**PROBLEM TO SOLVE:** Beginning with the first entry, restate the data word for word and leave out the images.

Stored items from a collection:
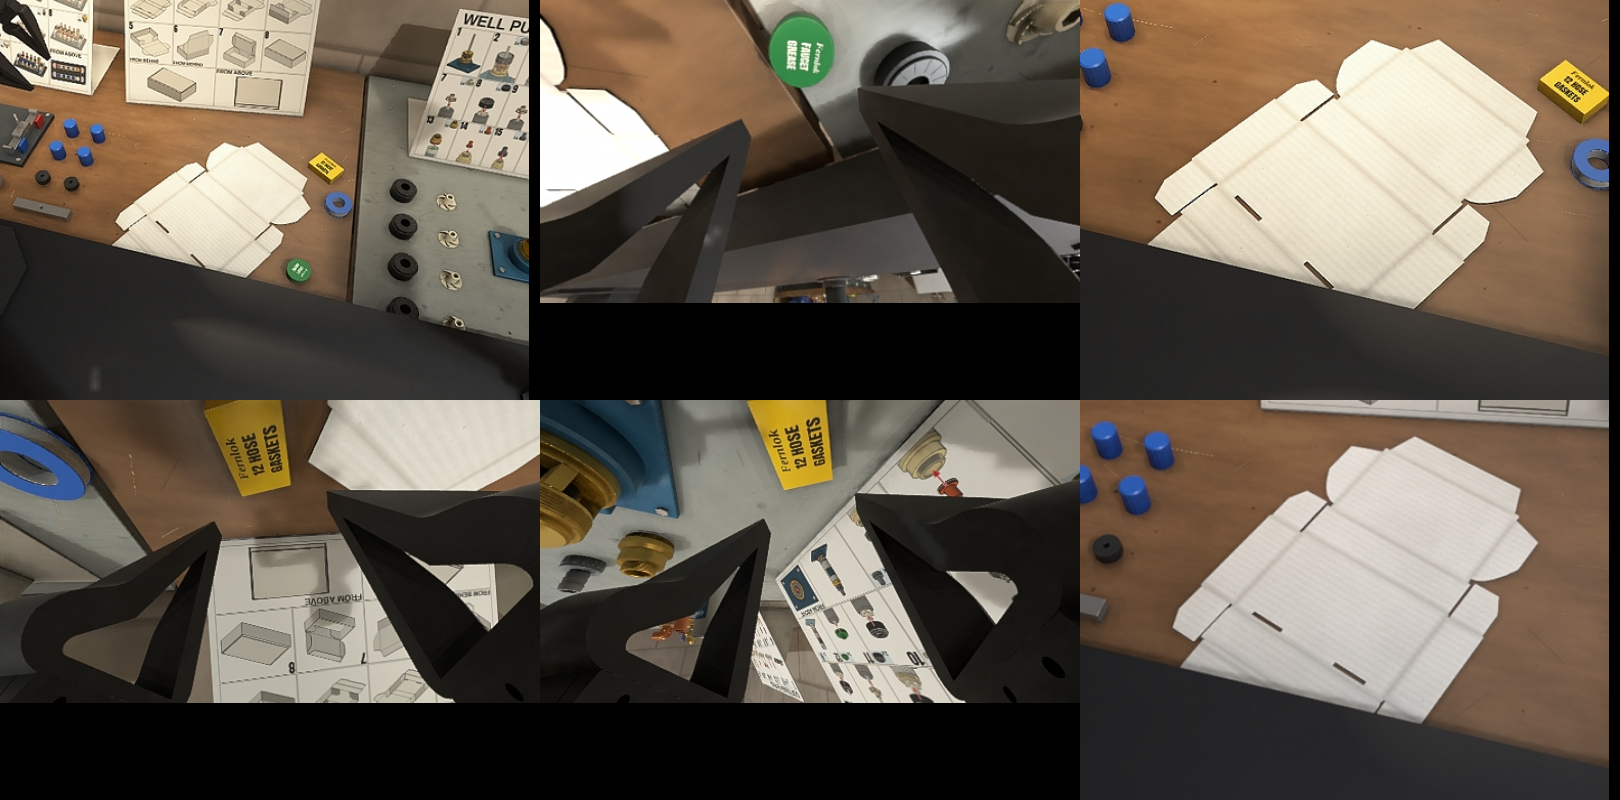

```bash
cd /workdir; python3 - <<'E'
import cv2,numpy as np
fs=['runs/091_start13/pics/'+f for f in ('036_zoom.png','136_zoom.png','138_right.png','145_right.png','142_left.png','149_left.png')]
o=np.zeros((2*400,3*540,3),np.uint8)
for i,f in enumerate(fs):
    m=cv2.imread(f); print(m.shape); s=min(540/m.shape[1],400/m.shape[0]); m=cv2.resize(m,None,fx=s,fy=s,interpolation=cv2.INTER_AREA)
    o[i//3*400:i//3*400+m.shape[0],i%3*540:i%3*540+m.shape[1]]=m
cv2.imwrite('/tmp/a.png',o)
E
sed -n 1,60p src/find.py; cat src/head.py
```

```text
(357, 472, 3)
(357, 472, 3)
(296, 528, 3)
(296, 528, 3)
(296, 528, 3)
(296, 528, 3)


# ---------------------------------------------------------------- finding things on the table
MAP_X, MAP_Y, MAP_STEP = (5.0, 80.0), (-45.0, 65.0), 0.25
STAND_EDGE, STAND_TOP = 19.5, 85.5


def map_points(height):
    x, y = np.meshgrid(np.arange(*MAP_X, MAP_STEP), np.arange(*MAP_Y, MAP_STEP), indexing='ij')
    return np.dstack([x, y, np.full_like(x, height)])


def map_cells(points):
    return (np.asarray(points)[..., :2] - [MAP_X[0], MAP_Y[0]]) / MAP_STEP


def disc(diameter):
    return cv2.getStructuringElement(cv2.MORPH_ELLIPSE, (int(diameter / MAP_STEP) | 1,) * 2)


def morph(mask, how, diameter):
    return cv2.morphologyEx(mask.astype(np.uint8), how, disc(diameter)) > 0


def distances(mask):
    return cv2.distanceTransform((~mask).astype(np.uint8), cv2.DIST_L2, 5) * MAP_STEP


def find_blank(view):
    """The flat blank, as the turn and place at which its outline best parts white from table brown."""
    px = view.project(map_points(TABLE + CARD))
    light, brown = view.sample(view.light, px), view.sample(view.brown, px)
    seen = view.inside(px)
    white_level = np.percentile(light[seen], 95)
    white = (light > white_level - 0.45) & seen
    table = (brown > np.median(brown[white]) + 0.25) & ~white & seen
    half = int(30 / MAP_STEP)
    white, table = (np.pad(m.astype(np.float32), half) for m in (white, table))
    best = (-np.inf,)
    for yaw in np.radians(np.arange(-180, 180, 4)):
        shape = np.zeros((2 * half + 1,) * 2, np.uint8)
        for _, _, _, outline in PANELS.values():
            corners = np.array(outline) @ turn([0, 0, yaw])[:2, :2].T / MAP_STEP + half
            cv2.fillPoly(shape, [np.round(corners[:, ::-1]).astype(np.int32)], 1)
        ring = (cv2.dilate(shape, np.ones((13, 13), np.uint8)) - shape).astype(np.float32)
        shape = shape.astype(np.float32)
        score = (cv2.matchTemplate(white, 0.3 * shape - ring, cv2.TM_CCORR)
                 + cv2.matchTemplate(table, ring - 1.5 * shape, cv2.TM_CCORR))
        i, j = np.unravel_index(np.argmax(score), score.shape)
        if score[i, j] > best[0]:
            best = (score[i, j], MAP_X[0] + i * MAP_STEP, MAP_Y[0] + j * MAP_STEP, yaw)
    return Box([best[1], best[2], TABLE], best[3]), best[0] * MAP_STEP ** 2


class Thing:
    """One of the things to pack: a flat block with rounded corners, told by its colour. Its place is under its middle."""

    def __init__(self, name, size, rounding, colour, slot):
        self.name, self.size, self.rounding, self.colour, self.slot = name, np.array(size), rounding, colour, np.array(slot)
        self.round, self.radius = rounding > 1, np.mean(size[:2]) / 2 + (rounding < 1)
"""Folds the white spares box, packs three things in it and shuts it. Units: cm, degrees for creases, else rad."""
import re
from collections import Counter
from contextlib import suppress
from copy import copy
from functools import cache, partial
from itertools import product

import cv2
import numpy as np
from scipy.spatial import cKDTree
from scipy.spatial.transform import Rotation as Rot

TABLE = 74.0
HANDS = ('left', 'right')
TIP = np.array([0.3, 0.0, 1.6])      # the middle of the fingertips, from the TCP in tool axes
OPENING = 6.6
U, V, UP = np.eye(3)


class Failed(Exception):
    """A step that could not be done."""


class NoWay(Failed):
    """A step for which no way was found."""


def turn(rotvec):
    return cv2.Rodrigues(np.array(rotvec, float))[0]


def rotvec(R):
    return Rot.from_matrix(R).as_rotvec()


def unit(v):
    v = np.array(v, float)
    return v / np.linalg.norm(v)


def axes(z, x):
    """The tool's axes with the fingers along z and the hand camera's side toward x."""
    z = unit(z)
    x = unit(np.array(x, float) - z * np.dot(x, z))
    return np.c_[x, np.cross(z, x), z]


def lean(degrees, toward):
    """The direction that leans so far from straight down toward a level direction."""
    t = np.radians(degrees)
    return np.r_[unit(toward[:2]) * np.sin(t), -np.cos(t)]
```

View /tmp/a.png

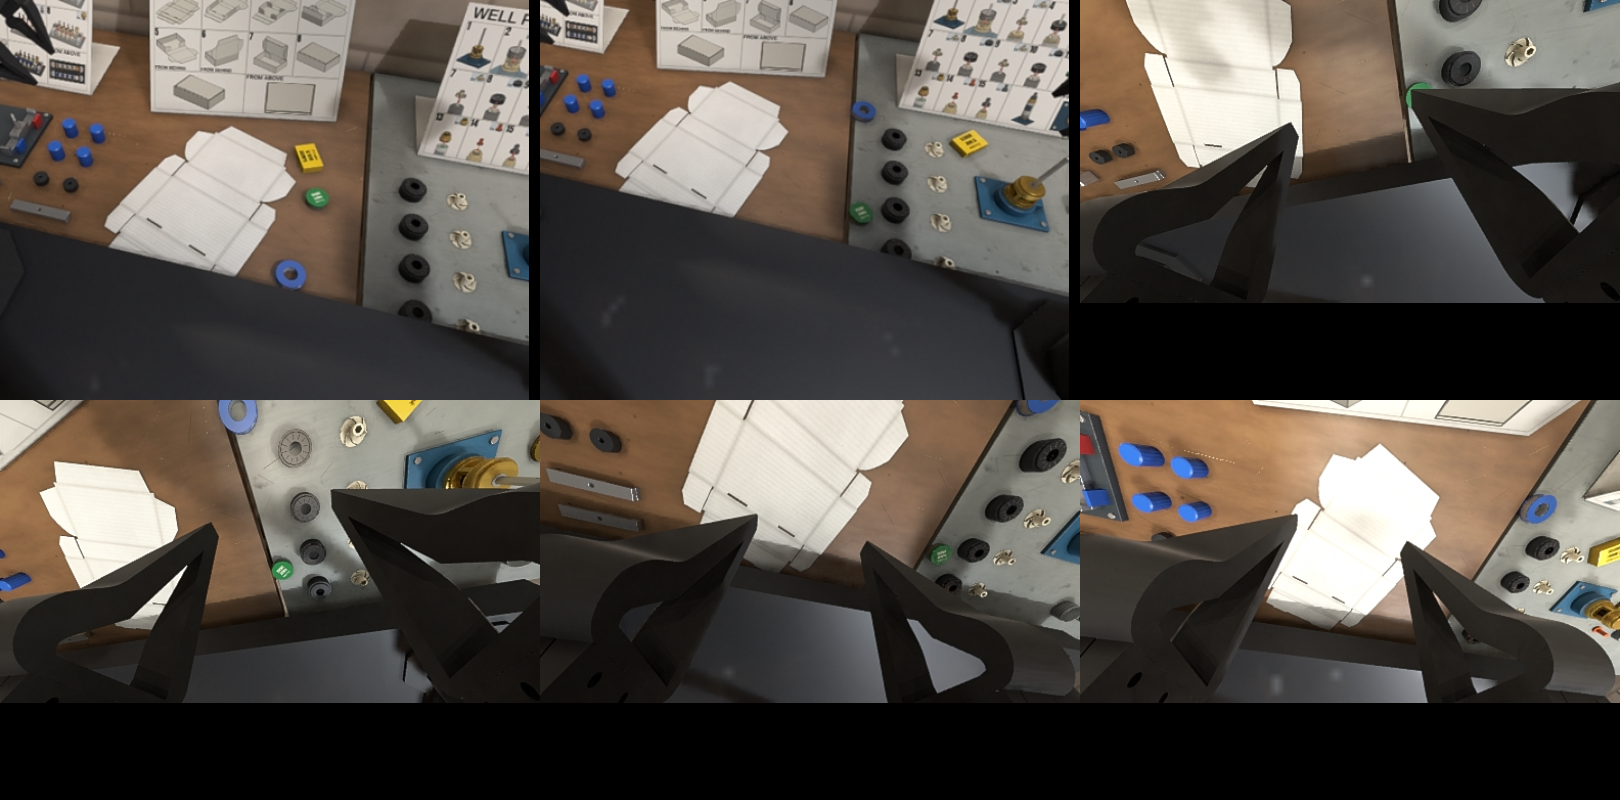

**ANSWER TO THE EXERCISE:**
```bash
cd /workdir; python3 - <<'E'
import cv2,numpy as np
fs=['runs/091_start13/pics/'+f for f in ('036_zoom.png','136_zoom.png','138_right.png','145_right.png','142_left.png','149_left.png')]
o=np.zeros((2*400,3*540,3),np.uint8)
for i,f in enumerate(fs):
    m=cv2.imread(f); print(m.shape); s=min(540/m.shape[1],400/m.shape[0]); m=cv2.resize(m,None,fx=s,fy=s,interpolation=cv2.INTER_AREA)
    o[i//3*400:i//3*400+m.shape[0],i%3*540:i%3*540+m.shape[1]]=m
cv2.imwrite('/tmp/a.png',o)
E
sed -n 1,60p src/find.py; cat src/head.py
```

```text
(357, 472, 3)
(357, 472, 3)
(296, 528, 3)
(296, 528, 3)
(296, 528, 3)
(296, 528, 3)


# ---------------------------------------------------------------- finding things on the table
MAP_X, MAP_Y, MAP_STEP = (5.0, 80.0), (-45.0, 65.0), 0.25
STAND_EDGE, STAND_TOP = 19.5, 85.5


def map_points(height):
    x, y = np.meshgrid(np.arange(*MAP_X, MAP_STEP), np.arange(*MAP_Y, MAP_STEP), indexing='ij')
    return np.dstack([x, y, np.full_like(x, height)])


def map_cells(points):
    return (np.asarray(points)[..., :2] - [MAP_X[0], MAP_Y[0]]) / MAP_STEP


def disc(diameter):
    return cv2.getStructuringElement(cv2.MORPH_ELLIPSE, (int(diameter / MAP_STEP) | 1,) * 2)


def morph(mask, how, diameter):
    return cv2.morphologyEx(mask.astype(np.uint8), how, disc(diameter)) > 0


def distances(mask):
    return cv2.distanceTransform((~mask).astype(np.uint8), cv2.DIST_L2, 5) * MAP_STEP


def find_blank(view):
    """The flat blank, as the turn and place at which its outline best parts white from table brown."""
    px = view.project(map_points(TABLE + CARD))
    light, brown = view.sample(view.light, px), view.sample(view.brown, px)
    seen = view.inside(px)
    white_level = np.percentile(light[seen], 95)
    white = (light > white_level - 0.45) & seen
    table = (brown > np.median(brown[white]) + 0.25) & ~white & seen
    half = int(30 / MAP_STEP)
    white, table = (np.pad(m.astype(np.float32), half) for m in (white, table))
    best = (-np.inf,)
    for yaw in np.radians(np.arange(-180, 180, 4)):
        shape = np.zeros((2 * half + 1,) * 2, np.uint8)
        for _, _, _, outline in PANELS.values():
            corners = np.array(outline) @ turn([0, 0, yaw])[:2, :2].T / MAP_STEP + half
            cv2.fillPoly(shape, [np.round(corners[:, ::-1]).astype(np.int32)], 1)
        ring = (cv2.dilate(shape, np.ones((13, 13), np.uint8)) - shape).astype(np.float32)
        shape = shape.astype(np.float32)
        score = (cv2.matchTemplate(white, 0.3 * shape - ring, cv2.TM_CCORR)
                 + cv2.matchTemplate(table, ring - 1.5 * shape, cv2.TM_CCORR))
        i, j = np.unravel_index(np.argmax(score), score.shape)
        if score[i, j] > best[0]:
            best = (score[i, j], MAP_X[0] + i * MAP_STEP, MAP_Y[0] + j * MAP_STEP, yaw)
    return Box([best[1], best[2], TABLE], best[3]), best[0] * MAP_STEP ** 2


class Thing:
    """One of the things to pack: a flat block with rounded corners, told by its colour. Its place is under its middle."""

    def __init__(self, name, size, rounding, colour, slot):
        self.name, self.size, self.rounding, self.colour, self.slot = name, np.array(size), rounding, colour, np.array(slot)
        self.round, self.radius = rounding > 1, np.mean(size[:2]) / 2 + (rounding < 1)
"""Folds the white spares box, packs three things in it and shuts it. Units: cm, degrees for creases, else rad."""
import re
from collections import Counter
from contextlib import suppress
from copy import copy
from functools import cache, partial
from itertools import product

import cv2
import numpy as np
from scipy.spatial import cKDTree
from scipy.spatial.transform import Rotation as Rot

TABLE = 74.0
HANDS = ('left', 'right')
TIP = np.array([0.3, 0.0, 1.6])      # the middle of the fingertips, from the TCP in tool axes
OPENING = 6.6
U, V, UP = np.eye(3)


class Failed(Exception):
    """A step that could not be done."""


class NoWay(Failed):
    """A step for which no way was found."""


def turn(rotvec):
    return cv2.Rodrigues(np.array(rotvec, float))[0]


def rotvec(R):
    return Rot.from_matrix(R).as_rotvec()


def unit(v):
    v = np.array(v, float)
    return v / np.linalg.norm(v)


def axes(z, x):
    """The tool's axes with the fingers along z and the hand camera's side toward x."""
    z = unit(z)
    x = unit(np.array(x, float) - z * np.dot(x, z))
    return np.c_[x, np.cross(z, x), z]


def lean(degrees, toward):
    """The direction that leans so far from straight down toward a level direction."""
    t = np.radians(degrees)
    return np.r_[unit(toward[:2]) * np.sin(t), -np.cos(t)]
```

View /tmp/a.png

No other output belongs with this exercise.